Ditinggal orang tua dalam kondisi yatim merupakan kenyataan pahit yang harus diterima oleh anak-anak yang masih belum dewasa. Seandainya saja ibu atau ayahnya sedang bercanda dan membuatnya tertawa, sungguh indah dunia ini, tapi, kepiluan yang menjadi jawabannya. Jumlah mereka setiap tahun terus bertambah. Mereka tidak hanya bermukim di desa-desa, tapi juga di kota-kota besar, di antara jepitan gedung-gedung bertingkat di kota metropolitan. Tak heran perhatian kepada mereka sangat dianjurkan oleh agama. Bahkan dalam QS Al-Mauun ditegaskan bahwa orang yang melupakan anak yatim termasuk dalam golongan pendusta agama.

Itulah sebabnya mengapa Nabi Saw. sangat mencintai mereka. Jika saja Nabi masih hidup, pasti Nabi dengan lapang dada akan mengasuhnya, mendidiknya hingga mereka dewasa kelak menjadi orang yang berguna. Nabi Saw. bahkan menjamin umatnya yang menyantuni dan memelihara mereka, kelak akan bersamanya di surga seperti dua jari yang saling berdekatan. (HR Bukhari)

Alhamdulillah, siswa kelas IX SMP Al Falah Deltasari mendapat kesempatan untuk bersilaturahmi mengunjungi anak-anak yang dikasihi nabi tersebut pada tanggal 14 April 2012 di Yayasan An-Nur, Desa Semambung, Gedangan. Karena jarak sekolah dengan panti tidak terlalu jauh, maka hanya butuh perjalanan beberapa menit untuk sampai di lokasi. Kedatangan siswa SMP dan para guru juga disambut ramah oleh pengurus.

Mereka memang selayaknya mendapatkan bantuan dan perlindungan dari yang mampu agar dapat hidup seperti anak-anak yang lain. Usia mereka belum memungkinkan untuk menghadapi sendiri seluk-beluk kehidupan ini dengan seimbang.

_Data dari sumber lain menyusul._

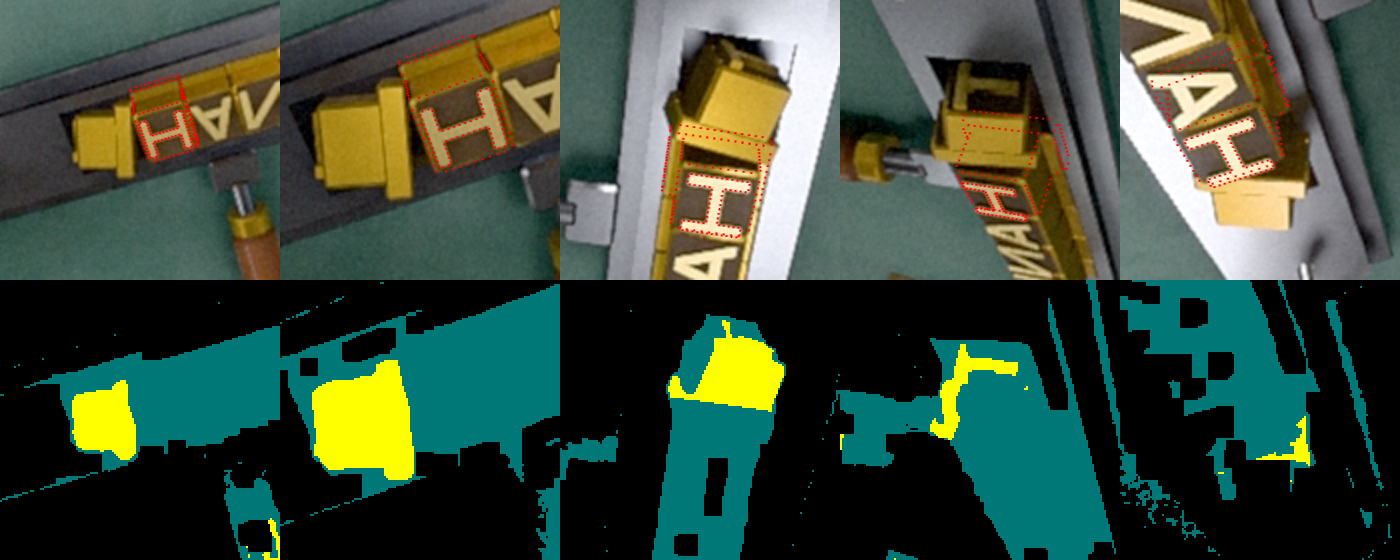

Dalam kunjungan tersebut ada beberapa agenda acara yang telah dipersiapkan, di antaranya adalah pembacaan Alquran dan sambutan dari sekolah serta perwakilan dari panti.

“Tujuan kedatangan kita ke sini adalah untuk menjalin silaturhami sekaligus mohon doa dari anak-anak yatim agar apa yang kita harapkan bersama dikabulkan oleh Allah,” ujar seorang guru saat memberi sambutan.

Di penghujung acara, perwakilan dari sekolah, menyerahkan bingkisan berupa uang tunai kepada pengurus untuk digunakan bagi kegiatan dan kebutuhan yang bermanfaat bagi panti. Para siswa juga memohon doa agar diberi kemudahan dalam menerjakan soal Unas dan mendapat nilai memuaskan.

Kepulangan para siswa dihantar dengan jabatan tangan hangat anak-anak yatim sebagai rasa terima kasih yang tak terhingga. Semoga amalan seperti ini menjadi tradisi yang terus mengakar di lingkungan sekolah Al Falah.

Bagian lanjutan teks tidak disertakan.